Nursing school whether PN or RN program is TIME consuming.
I went from CNA to LPN to RN (BSN).
LPN is VERY intense...you are learning nursing theory, the nursing process, A&P, fundamentals, Chronic Adults, Pharmaclogy Med Surg Nursing, Maternity/Post Partum, Peds, Leadership within or over a year, depending on how long the program is designed. Classes/Theory may last only 2-3 weeks, including Clinicals fir up to 3 days for 3 weeks. I worked 16 hrs shifts every other weekend when I was in that program. You had make time to learn theory, skills, care plan writing, etc.

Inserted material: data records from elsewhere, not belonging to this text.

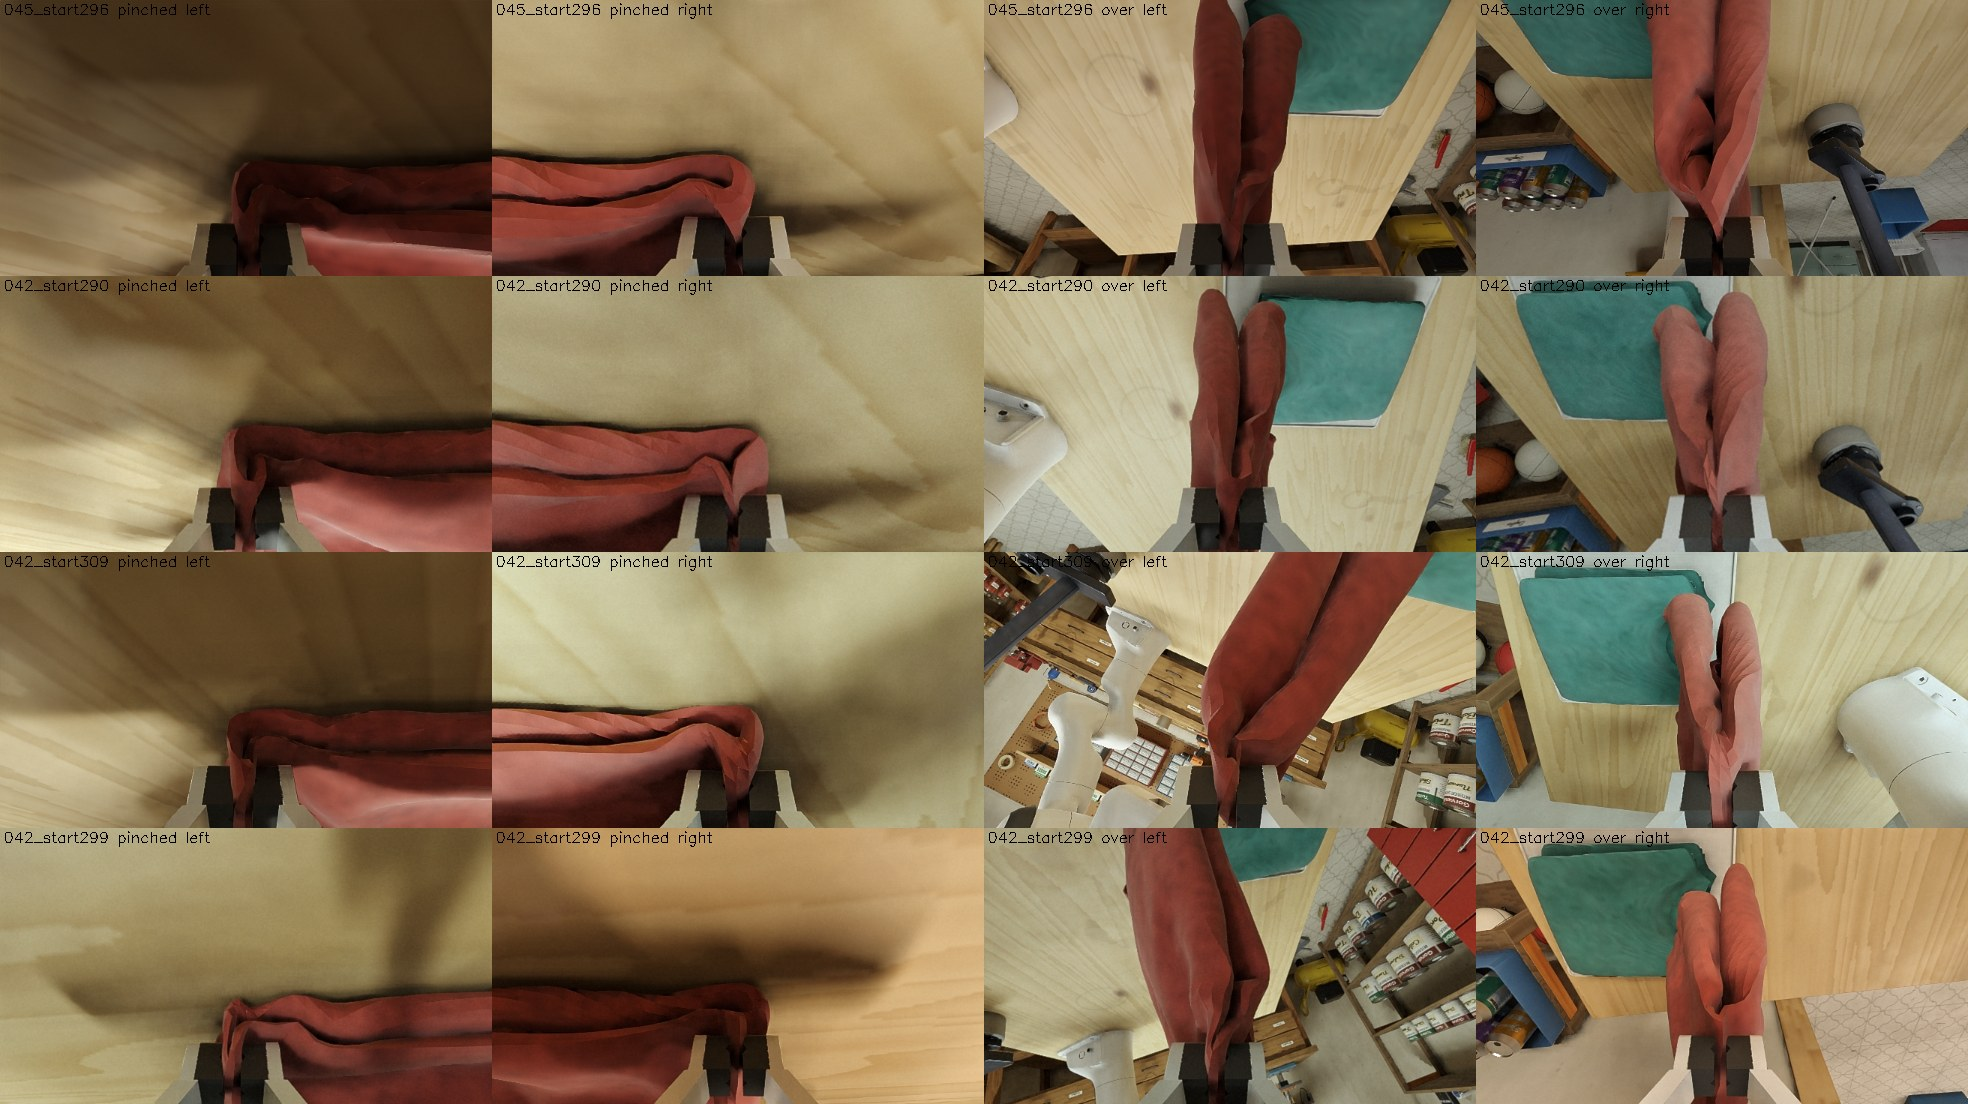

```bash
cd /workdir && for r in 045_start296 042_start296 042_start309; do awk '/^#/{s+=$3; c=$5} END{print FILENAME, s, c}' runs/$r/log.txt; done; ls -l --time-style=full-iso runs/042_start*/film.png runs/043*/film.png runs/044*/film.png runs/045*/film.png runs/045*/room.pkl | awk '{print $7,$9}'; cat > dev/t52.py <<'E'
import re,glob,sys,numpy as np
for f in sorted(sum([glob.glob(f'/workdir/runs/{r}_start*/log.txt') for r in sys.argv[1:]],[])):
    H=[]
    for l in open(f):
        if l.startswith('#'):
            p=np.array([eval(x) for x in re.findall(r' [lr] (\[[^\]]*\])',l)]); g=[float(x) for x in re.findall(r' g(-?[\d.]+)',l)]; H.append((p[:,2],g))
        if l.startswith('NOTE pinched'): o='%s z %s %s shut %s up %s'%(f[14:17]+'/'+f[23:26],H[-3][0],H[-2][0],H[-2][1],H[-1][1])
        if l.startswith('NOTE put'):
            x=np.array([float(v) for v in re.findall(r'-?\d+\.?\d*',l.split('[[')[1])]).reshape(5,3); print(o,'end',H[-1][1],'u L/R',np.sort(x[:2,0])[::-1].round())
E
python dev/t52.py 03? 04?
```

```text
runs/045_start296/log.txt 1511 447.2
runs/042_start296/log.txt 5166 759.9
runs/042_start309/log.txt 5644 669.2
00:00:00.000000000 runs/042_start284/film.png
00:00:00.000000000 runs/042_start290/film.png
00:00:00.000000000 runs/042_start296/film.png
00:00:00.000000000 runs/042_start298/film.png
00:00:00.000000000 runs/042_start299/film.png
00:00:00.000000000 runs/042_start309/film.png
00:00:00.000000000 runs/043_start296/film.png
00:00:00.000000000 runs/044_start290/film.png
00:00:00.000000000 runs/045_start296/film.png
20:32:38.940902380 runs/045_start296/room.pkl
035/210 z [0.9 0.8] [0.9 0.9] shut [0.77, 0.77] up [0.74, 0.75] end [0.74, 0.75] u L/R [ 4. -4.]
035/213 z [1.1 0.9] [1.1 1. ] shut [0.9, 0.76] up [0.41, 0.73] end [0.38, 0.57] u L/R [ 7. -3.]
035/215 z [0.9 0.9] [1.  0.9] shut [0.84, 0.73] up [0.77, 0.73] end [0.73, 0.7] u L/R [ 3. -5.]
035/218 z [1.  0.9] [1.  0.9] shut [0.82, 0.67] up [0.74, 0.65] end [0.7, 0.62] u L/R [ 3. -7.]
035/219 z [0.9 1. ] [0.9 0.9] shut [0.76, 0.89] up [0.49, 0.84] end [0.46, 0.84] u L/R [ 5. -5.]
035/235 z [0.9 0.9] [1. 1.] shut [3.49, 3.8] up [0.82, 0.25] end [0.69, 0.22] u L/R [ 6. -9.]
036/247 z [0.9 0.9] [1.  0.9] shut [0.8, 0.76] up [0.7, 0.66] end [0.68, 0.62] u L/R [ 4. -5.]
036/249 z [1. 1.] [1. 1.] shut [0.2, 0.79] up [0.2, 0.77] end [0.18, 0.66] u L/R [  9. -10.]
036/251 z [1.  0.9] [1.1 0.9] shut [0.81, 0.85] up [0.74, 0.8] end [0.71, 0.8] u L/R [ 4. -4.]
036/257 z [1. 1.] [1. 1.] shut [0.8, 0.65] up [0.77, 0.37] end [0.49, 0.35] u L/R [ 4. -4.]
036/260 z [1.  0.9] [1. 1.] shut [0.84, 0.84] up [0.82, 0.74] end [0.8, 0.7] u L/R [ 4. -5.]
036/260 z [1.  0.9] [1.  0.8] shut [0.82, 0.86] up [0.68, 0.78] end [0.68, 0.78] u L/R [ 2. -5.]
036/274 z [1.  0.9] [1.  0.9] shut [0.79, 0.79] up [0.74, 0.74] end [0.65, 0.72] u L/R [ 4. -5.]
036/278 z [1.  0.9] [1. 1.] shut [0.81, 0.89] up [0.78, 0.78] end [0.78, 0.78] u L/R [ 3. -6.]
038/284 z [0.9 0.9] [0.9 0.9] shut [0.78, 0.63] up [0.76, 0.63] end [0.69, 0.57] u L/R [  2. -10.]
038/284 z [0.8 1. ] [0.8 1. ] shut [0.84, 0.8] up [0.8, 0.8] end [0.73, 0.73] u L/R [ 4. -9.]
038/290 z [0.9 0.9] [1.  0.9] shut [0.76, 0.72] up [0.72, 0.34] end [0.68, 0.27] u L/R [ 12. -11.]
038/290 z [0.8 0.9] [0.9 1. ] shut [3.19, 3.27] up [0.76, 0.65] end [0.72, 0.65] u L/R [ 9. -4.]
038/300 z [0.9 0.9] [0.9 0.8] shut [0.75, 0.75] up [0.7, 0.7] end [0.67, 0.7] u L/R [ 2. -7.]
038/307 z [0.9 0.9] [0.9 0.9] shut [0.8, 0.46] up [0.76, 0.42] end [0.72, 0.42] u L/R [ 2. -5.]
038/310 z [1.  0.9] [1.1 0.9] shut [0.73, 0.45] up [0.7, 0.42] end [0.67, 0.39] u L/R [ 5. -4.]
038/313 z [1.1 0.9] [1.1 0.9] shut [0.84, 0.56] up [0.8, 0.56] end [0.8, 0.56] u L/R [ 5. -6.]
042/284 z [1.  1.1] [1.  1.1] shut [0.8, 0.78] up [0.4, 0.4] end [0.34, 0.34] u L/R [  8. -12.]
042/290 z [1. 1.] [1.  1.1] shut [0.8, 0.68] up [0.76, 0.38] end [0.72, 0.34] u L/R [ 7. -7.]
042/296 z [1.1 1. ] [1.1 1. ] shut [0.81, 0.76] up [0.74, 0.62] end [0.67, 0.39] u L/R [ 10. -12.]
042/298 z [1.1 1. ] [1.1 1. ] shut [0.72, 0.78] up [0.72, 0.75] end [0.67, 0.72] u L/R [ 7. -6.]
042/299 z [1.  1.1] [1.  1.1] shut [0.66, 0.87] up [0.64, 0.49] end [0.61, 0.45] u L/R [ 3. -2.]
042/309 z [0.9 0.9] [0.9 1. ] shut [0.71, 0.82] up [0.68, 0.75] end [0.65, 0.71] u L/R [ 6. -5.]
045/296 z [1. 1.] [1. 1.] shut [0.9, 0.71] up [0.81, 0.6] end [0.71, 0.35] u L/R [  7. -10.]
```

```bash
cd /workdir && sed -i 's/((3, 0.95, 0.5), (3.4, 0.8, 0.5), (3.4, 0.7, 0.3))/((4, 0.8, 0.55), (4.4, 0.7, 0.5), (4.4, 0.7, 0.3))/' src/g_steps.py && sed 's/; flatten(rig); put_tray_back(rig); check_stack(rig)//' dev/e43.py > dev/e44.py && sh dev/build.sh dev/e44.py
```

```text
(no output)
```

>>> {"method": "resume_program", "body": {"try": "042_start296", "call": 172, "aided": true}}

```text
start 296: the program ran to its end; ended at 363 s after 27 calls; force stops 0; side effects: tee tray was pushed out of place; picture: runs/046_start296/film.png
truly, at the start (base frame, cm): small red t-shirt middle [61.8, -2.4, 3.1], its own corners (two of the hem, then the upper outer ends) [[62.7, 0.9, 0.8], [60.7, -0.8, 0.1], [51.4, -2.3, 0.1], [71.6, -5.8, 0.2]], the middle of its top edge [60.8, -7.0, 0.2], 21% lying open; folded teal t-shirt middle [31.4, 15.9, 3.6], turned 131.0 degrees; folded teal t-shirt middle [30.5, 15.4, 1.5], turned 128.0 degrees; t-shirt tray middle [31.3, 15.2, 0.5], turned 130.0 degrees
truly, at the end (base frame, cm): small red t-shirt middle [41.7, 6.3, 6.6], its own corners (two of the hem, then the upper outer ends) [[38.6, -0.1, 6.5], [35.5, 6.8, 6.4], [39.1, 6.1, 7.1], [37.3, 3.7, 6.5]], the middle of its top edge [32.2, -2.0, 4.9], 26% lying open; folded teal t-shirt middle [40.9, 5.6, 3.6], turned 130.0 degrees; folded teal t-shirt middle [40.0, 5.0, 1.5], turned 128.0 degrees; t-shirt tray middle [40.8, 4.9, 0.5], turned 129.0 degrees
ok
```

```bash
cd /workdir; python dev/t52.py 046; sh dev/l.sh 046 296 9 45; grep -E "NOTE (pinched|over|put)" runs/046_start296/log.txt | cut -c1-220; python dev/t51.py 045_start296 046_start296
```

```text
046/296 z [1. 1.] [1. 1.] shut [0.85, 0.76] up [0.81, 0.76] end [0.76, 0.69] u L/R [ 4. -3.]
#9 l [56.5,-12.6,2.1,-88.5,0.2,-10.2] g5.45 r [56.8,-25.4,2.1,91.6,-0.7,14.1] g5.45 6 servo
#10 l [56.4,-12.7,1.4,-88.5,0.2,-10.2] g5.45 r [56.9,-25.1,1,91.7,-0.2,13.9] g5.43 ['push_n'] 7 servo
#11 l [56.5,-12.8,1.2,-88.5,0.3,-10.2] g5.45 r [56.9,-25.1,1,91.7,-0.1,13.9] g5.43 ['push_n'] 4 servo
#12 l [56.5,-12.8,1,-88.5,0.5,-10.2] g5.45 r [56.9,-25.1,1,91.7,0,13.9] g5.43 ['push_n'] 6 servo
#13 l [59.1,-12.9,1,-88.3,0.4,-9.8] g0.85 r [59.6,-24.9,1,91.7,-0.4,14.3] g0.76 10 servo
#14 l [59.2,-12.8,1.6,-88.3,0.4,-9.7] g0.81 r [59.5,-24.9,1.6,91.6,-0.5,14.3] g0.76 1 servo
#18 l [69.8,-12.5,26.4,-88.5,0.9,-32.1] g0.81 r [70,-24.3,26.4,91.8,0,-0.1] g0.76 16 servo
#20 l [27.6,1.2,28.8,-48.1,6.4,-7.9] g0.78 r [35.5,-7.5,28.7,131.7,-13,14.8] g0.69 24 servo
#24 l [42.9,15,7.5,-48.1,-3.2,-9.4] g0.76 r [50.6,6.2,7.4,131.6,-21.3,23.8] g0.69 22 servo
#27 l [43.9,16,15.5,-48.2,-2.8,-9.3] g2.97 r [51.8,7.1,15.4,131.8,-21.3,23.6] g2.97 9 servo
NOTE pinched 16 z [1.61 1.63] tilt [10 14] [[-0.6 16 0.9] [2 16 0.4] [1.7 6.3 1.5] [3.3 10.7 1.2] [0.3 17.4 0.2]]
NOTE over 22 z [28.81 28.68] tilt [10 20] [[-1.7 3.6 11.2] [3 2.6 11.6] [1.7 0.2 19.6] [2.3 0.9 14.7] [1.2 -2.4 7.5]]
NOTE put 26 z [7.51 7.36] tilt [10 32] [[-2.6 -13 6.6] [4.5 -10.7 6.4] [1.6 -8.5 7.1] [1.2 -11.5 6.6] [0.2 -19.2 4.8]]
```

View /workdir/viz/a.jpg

RN programs...where to start??? The "Art and Science" of Nursing begins with fundamental building blocks prior to the major theory and scope of professional nursing practice. You have to do Anatomy & Physiology, Microbiology, Chemistry, Math, English Composition I & II, Nutrition, Humanities...Philosophy or History, foreign language can be an option if you are going for your Bachelors. These "Art"classes help with learning about different cultures, the why if some dynamics between cultures, how to communicate efficiently; The Science courses give you a background into the human body, the chemical and atmospheric pressures that occur within the body, and how nutrition drives the body's response. These will transfer into how to identify and intervene on the body's process are affected, how to communicate effectively during the nurse-pt relationship, especially when doing pt teaching and providing resources, how to double check med dosages, and provide evidence base practice through research.
The prereq's can take up to two years alone. The nursing major is for 2-2.5 years...2.5 is how long my BSN curriculum was; it included research nursing, and we had to prepare a research proposal. The professional nurse scope is much broader than the practical nurse scope, so there is a difference in practice. You get Fundamentals with the overview of nursing theory and the nursing process; Health Assessment, Chronic Health Med Surg, Pharmacology, Adult Med Surg, Peds, Psych, Public Health, Acute Care Med Surg. My BSN included Pathophysiology in the coursework.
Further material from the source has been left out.